The men of the 157th longed for an end to the death and destructio­n in which they had existed for months on end. Surely it would all be over soon. In fact, unknown to them at the moment, Nazi Germany would surrender unconditio­nally in only nine days, on May 8th.

As Sparks’ units rolled toward Munich, where they would eventually be positioned at war’s end, an urgent message was received just after 9 A.M. The 157th was being ordered to divert to the outskirts of a town called Dachau, 10 miles north of Munich, where they were to secure a “concentrat­ion camp.”

The Russian Army had already liberated several such camps in Eastern Europe, including the infamous complex at Auschwitz, Poland. Only days prior, U.S. and British forces had begun liberating other camps further north in Germany, among which were Buchenwald and Bergen-Belsen. At this time, however, Sparks and his men, who had been preoccupie­d with heavy fighting in recent weeks, had “absolutely no idea” what a concentrat­ion camp was.

As the 157th moved in to secure the main Dachau complex, which covered about 25 acres, they encountere­d little to no resistance. Most of the guards had fled as U.S. forces drew near.

What they did discover, however, was almost too horrid for the human mind to fathom. Thirty eight railroad boxcars, located just outside the walls of the camp, were filled with over 2000 decaying corpses, stacked like firewood in some cases. Within the walls of the compound, more bodies were stacked and strewn everywhere.

Inside the actual barracks area, many too weak and sickly to stand or move about, were thirty thousand living prisoners, including many women. All were emaciated, filthy, and lice-infested. Virtually every man among Sparks’ troops broke down and cried at some point during the day. Colonel Sparks himself vomited at the sight of the corpses in the train cars.
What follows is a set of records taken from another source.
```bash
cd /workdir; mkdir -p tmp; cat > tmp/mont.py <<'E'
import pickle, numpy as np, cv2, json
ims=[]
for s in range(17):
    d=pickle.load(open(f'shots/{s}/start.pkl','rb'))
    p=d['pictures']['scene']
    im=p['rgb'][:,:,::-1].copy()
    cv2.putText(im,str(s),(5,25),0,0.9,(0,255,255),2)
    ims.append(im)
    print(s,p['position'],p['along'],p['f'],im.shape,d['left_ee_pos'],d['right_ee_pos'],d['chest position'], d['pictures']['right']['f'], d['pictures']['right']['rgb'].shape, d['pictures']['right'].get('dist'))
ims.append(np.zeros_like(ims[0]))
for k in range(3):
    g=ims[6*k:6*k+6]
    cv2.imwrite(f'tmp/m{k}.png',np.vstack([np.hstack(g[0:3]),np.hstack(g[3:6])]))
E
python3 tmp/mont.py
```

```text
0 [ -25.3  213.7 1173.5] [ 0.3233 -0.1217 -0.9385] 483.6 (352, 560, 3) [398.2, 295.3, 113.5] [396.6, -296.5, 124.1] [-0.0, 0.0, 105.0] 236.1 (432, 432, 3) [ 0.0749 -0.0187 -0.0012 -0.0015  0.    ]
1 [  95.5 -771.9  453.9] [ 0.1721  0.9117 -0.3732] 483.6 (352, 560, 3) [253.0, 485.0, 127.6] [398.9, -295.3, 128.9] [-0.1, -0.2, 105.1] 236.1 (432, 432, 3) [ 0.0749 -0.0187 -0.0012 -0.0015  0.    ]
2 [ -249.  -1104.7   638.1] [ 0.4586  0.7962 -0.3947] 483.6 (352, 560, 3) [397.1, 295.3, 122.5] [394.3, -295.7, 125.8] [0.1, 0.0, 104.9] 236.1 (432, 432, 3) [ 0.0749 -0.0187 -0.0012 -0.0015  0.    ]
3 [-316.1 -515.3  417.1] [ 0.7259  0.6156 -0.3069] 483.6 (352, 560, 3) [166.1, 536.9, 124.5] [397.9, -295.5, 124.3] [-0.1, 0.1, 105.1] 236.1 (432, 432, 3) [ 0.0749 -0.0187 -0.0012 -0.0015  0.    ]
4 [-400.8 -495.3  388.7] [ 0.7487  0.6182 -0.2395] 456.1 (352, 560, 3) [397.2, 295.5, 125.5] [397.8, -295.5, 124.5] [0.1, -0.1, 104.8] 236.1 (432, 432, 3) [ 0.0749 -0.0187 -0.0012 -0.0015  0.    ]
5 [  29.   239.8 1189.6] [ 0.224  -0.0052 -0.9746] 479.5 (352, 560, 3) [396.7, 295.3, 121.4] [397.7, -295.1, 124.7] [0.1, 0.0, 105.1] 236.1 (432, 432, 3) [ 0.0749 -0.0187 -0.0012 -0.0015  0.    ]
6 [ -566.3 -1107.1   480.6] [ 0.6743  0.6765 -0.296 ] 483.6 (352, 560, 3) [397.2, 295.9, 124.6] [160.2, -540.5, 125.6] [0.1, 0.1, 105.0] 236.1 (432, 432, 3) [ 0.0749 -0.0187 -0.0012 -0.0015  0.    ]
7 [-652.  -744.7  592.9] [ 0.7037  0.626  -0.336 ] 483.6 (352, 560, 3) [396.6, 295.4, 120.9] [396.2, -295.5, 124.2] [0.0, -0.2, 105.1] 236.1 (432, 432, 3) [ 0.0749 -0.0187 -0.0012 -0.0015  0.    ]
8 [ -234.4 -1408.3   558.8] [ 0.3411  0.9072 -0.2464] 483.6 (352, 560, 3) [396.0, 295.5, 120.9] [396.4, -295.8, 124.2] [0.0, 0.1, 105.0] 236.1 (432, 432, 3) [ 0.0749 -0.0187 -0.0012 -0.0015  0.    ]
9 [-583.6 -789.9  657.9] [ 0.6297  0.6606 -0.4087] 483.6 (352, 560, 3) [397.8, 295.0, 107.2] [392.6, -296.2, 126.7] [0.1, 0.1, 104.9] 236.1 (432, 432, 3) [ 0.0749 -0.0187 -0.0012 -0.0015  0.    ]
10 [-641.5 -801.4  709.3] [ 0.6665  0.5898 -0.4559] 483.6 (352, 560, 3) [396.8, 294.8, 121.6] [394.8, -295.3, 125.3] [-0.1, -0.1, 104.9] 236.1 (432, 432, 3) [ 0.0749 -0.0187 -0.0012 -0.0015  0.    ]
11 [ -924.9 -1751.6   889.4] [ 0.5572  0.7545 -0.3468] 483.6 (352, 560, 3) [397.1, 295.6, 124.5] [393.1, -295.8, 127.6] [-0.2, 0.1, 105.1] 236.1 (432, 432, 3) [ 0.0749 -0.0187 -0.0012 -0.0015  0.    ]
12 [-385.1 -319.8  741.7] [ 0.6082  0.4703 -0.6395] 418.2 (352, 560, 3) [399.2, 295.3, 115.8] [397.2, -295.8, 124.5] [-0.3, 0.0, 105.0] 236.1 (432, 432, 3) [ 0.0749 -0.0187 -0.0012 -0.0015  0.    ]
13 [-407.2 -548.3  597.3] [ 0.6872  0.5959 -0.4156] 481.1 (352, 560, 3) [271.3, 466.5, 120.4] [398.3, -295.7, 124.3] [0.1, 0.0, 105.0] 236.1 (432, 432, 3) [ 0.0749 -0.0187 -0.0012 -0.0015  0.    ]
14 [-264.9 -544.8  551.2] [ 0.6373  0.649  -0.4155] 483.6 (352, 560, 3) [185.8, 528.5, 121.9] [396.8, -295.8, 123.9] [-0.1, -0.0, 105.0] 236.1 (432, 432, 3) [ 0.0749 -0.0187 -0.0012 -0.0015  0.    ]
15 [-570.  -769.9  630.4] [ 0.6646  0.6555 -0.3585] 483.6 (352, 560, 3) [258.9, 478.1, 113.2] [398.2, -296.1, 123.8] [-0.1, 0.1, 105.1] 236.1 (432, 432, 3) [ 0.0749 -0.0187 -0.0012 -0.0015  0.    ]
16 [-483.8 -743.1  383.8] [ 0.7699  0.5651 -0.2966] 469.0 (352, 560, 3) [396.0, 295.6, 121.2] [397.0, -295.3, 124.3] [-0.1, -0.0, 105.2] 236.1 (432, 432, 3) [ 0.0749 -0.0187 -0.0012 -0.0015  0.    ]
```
American troops inside and around the camp, despite having spent months witnessing the horrors of war up close, were enraged at what they discovered at Dachau. It was difficult to contain one’s emotions. After the war, many tried to snuff out the ghastly memories that had been created there.

Liberation at last

As the American liberators entered Dachau, they were met with cries of “Long live America” and “God bless America” from the skeletal figures within. Some of the stronger prisoners even managed to hoist a few GIs up on their shoulders. Food and medical supplies were rushed to the area. Even still, inmates continued to die daily, in significan­t numbers, for some time after being set free. Many were just too sick and weak to survive.

Men of the 157th, who had mostly been fighting just to survive and get back home alive, suddenly realized what they had been fighting for. One of the members of the unit told a war reporter, “I’ve been in the Army for 39 months. I’ve been overseas in combat for 23. I’d gladly go through it all again if I knew that things like this would be stopped.”

As the older Jewish gentleman, himself a survivor of Dachau, talked to me and the young Marines on that beautiful summer day some twenty years ago, he emphasized two things. First, don’t forget what happened here. Remember the Holocaust, Nazi Germany’s systematic genocide campaign which succeeded in snuffing out the lives of 6 to 7 million European Jews.

Then, he implored us, don’t forget your rich heritage as members of the U.S. Armed Forces. Follow the noble example of the men who liberated Dachau, men who fought not to seize and occupy, but to set free .... 75 years ago.